Brexit will have ‘significant’ effects on EU budget

Ireland’s man at the EU court of auditors has said Brexit will have “significant” effects on the EU budget.
Brexit will have ‘significant’ effects on EU budget

“Brexit will naturally have significant implications for the revenues of the European Union, and its assets and liabilities,” said Kevin Cardiff, Ireland’s member of the Court of Auditors.

“The implications for individual member states’ contributions have simply not been addressed yet,” said Mr Cardiff, who was secretary general of the Department of Finance, when Ireland went into its EU-IMF bailout programme, in 2010.

“We’re certainly well-aware these issues are coming down the track,” he added.

In total, UK contributions made up 16% of the EU’s €145bn budget last year, the second-highest, behind Germany, at 20%. Ireland’s contributions made up 1.3% of the total.

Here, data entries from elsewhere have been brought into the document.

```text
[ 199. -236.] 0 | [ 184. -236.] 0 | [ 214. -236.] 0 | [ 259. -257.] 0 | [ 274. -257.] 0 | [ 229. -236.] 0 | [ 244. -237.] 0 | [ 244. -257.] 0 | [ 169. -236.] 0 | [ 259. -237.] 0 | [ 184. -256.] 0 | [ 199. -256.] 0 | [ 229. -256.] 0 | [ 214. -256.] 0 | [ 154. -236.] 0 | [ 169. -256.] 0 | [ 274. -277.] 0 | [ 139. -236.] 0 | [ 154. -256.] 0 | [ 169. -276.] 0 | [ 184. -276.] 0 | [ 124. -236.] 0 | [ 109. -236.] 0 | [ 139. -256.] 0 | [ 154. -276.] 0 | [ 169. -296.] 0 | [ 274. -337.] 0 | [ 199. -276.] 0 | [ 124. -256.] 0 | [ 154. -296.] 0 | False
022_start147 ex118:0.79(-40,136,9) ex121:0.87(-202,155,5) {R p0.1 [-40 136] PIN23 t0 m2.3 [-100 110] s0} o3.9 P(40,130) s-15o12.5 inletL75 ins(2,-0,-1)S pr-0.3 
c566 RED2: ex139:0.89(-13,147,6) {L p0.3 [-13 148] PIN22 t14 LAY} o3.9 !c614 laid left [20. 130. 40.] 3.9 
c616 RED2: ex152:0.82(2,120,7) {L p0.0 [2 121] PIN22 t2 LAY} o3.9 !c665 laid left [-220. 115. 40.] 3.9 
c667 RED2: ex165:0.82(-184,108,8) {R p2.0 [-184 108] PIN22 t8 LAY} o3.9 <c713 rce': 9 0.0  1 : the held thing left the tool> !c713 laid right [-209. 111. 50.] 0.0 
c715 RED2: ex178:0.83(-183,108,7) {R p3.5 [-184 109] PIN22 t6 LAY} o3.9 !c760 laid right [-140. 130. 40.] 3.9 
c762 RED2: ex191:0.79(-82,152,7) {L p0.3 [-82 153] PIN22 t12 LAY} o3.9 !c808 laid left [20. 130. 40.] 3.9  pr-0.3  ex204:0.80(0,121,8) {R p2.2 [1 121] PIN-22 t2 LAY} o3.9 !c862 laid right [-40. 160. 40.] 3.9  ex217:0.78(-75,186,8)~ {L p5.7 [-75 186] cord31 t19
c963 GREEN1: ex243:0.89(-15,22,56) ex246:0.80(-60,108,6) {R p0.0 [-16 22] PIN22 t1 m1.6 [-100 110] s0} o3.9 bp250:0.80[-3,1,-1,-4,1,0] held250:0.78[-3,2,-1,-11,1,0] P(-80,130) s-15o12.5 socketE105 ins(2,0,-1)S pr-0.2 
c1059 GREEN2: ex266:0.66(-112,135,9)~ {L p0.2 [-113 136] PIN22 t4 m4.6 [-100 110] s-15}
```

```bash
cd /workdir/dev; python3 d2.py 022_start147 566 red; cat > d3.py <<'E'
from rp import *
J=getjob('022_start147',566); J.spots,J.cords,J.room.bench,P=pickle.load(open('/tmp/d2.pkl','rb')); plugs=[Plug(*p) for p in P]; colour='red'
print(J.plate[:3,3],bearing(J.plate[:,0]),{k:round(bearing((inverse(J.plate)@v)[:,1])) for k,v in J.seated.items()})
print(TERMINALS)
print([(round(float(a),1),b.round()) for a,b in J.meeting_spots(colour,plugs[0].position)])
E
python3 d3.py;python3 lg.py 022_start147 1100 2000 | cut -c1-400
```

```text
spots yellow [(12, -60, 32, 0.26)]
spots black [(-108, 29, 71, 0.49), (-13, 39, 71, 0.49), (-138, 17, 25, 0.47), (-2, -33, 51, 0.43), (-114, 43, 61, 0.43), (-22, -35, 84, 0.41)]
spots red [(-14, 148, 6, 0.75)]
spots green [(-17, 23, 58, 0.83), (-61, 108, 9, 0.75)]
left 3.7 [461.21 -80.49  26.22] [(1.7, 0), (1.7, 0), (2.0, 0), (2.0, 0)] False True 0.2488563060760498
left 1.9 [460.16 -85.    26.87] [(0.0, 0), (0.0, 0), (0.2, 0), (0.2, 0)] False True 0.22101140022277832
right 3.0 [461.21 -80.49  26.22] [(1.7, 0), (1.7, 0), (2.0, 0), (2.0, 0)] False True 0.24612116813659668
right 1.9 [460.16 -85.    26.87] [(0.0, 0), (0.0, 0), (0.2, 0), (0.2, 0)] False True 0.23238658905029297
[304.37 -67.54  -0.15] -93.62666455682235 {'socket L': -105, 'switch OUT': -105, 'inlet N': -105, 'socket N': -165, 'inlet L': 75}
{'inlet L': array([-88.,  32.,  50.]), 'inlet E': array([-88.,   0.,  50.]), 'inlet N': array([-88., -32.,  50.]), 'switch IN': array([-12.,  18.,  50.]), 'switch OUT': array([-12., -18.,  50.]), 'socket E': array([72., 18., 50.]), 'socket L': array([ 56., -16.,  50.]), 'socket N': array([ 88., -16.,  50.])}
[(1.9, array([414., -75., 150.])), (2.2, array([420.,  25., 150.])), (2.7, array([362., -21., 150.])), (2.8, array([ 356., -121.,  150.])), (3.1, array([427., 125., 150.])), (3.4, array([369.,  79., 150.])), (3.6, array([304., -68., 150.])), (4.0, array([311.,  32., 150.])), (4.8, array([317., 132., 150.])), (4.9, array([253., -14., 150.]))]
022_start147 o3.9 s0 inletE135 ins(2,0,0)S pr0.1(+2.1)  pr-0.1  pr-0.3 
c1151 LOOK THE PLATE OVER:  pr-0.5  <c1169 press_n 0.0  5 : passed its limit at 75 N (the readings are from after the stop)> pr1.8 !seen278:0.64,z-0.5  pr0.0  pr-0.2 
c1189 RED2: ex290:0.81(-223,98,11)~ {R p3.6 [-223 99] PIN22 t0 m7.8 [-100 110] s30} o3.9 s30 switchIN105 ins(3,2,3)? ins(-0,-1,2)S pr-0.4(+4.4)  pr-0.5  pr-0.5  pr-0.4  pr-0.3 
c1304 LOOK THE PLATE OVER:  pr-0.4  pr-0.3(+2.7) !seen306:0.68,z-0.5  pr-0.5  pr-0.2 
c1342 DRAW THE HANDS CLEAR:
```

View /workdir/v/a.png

The UK has indicated it will trigger the start of its EU exit before March 2017.

The UK will continue to pay into the EU budget and receive subsidies, though it pays in much more than it receives, a net amount of around €10bn in 2015.

But when the exit process is completed, the UK may be required to make additional payments, on top of its ordinary budget contributions. According to auditors, the EU has liabilities and accrued costs amounting to €121bn, which it has not planned-for in future budgets.

Assuming a budget share of 16%, it could mean the UK is on the hook for around €20bn, in gross terms.

The president of the European Court of Auditors, Klaus-Heiner Lehne, said there was no way of knowing what the final Brexit bill will be for either side, as it’s not clear what kind of deal the UK will end up negotiating with the EU.

“It’s a black hole,” Mr Lehne said, adding that the EU and UK positions now are “so far away” from each other that a ‘divorce’ settlement might not even be completed within two years, the legal time-limit set in the EU treaty.

British contributions to the budget, post-Brexit, will depend on whether the country chooses to pay to retain access to the EU’s single market, as Norway and Switzerland do, though the UK government has made clear that it will not accept paying close to its current EU budget commitments.

Once the UK leaves the EU, the bloc will have to decide whether to cut the budget or seek increased payments.